- Harmony CDP Location in Warren County Harmony CDP Location in New Jersey Harmony CDP Location in the United States
- Coordinates: 40°45′00″N 75°08′24″W﻿ / ﻿40.750125°N 75.140036°W
- Country: United States
- State: New Jersey
- County: Warren
- Township: Harmony

Area
- • Total: 1.03 sq mi (2.68 km^{2})
- • Land: 1.03 sq mi (2.68 km^{2})
- • Water: 0 sq mi (0.00 km^{2}) 0.00%
- Elevation: 407 ft (124 m)

Population (2020)
- • Total: 374
- • Density: 360.9/sq mi (139.36/km^{2})
- Time zone: UTC−05:00 (Eastern (EST))
- • Summer (DST): UTC−04:00 (EDT)
- Area code: 908
- FIPS code: 34-30060
- GNIS feature ID: 02584001

= Harmony (CDP), New Jersey =

Populated place in Warren County, New Jersey, US

Harmony is an unincorporated community and census-designated place (CDP) located within Harmony Township in Warren County, in the U.S. state of New Jersey, that was defined as part of the 2010 United States census. As of the 2010 Census, the CDP's population was 441.

==Geography==
According to the United States Census Bureau, the CDP had a total area of 1.240 square miles (3.210 km^{2}), all of which was land.

==Demographics==

Harmony first appeared as a census designated place in the 2010 U.S. census.

Historical population
| Census | Pop. | Note | %± |
| 2010 | 441 |  | — |
| 2020 | 374 |  | −15.2% |
U.S. Decennial Census 2010 2020

===2020 census===

Harmony CDP, New Jersey – Racial and ethnic composition Note: the US Census treats Hispanic/Latino as an ethnic category. This table excludes Latinos from the racial categories and assigns them to a separate category. Hispanics/Latinos may be of any race.
| Race / Ethnicity (NH = Non-Hispanic) | Pop 2010 | Pop 2020 | % 2010 | % 2020 |
|---|---|---|---|---|
| White alone (NH) | 431 | 356 | 97.73% | 95.19% |
| Black or African American alone (NH) | 3 | 2 | 0.68% | 0.53% |
| Native American or Alaska Native alone (NH) | 0 | 0 | 0.00% | 0.00% |
| Asian alone (NH) | 0 | 0 | 0.00% | 0.00% |
| Native Hawaiian or Pacific Islander alone (NH) | 0 | 0 | 0.00% | 0.00% |
| Other race alone (NH) | 0 | 1 | 0.00% | 0.27% |
| Mixed race or Multiracial (NH) | 4 | 7 | 0.91% | 1.87% |
| Hispanic or Latino (any race) | 3 | 8 | 0.68% | 2.14% |
| Total | 441 | 374 | 100.00% | 100.00% |

===2010 census===
The 2010 United States census counted 441 people, 166 households, and 126 families in the CDP. The population density was 355.8 /sqmi. There were 180 housing units at an average density of 145.2 /sqmi. The racial makeup was 98.19% (433) White, 0.68% (3) Black or African American, 0.00% (0) Native American, 0.00% (0) Asian, 0.00% (0) Pacific Islander, 0.23% (1) from other races, and 0.91% (4) from two or more races. Hispanic or Latino of any race were 0.68% (3) of the population.

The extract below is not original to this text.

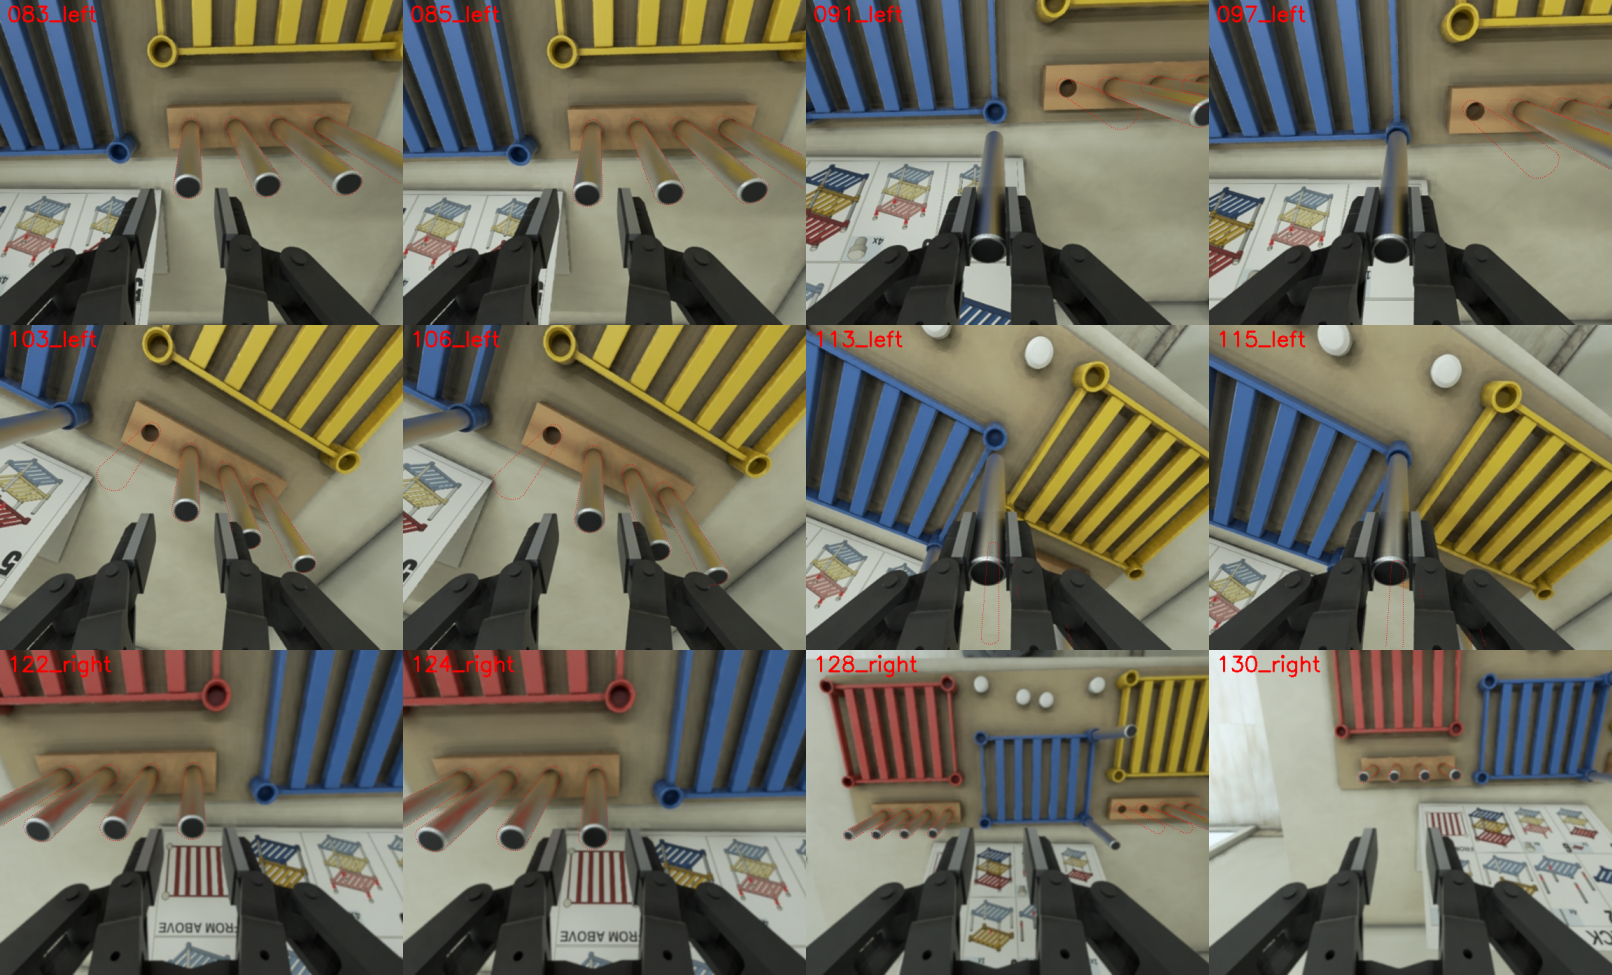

Of the 166 households, 28.9% had children under the age of 18; 65.7% were married couples living together; 7.2% had a female householder with no husband present and 24.1% were non-families. Of all households, 21.7% were made up of individuals and 11.4% had someone living alone who was 65 years of age or older. The average household size was 2.66 and the average family size was 3.10.

21.5% of the population were under the age of 18, 7.3% from 18 to 24, 18.4% from 25 to 44, 39.0% from 45 to 64, and 13.8% who were 65 years of age or older. The median age was 46.2 years. For every 100 females, the population had 93.4 males. For every 100 females ages 18 and older there were 97.7 males.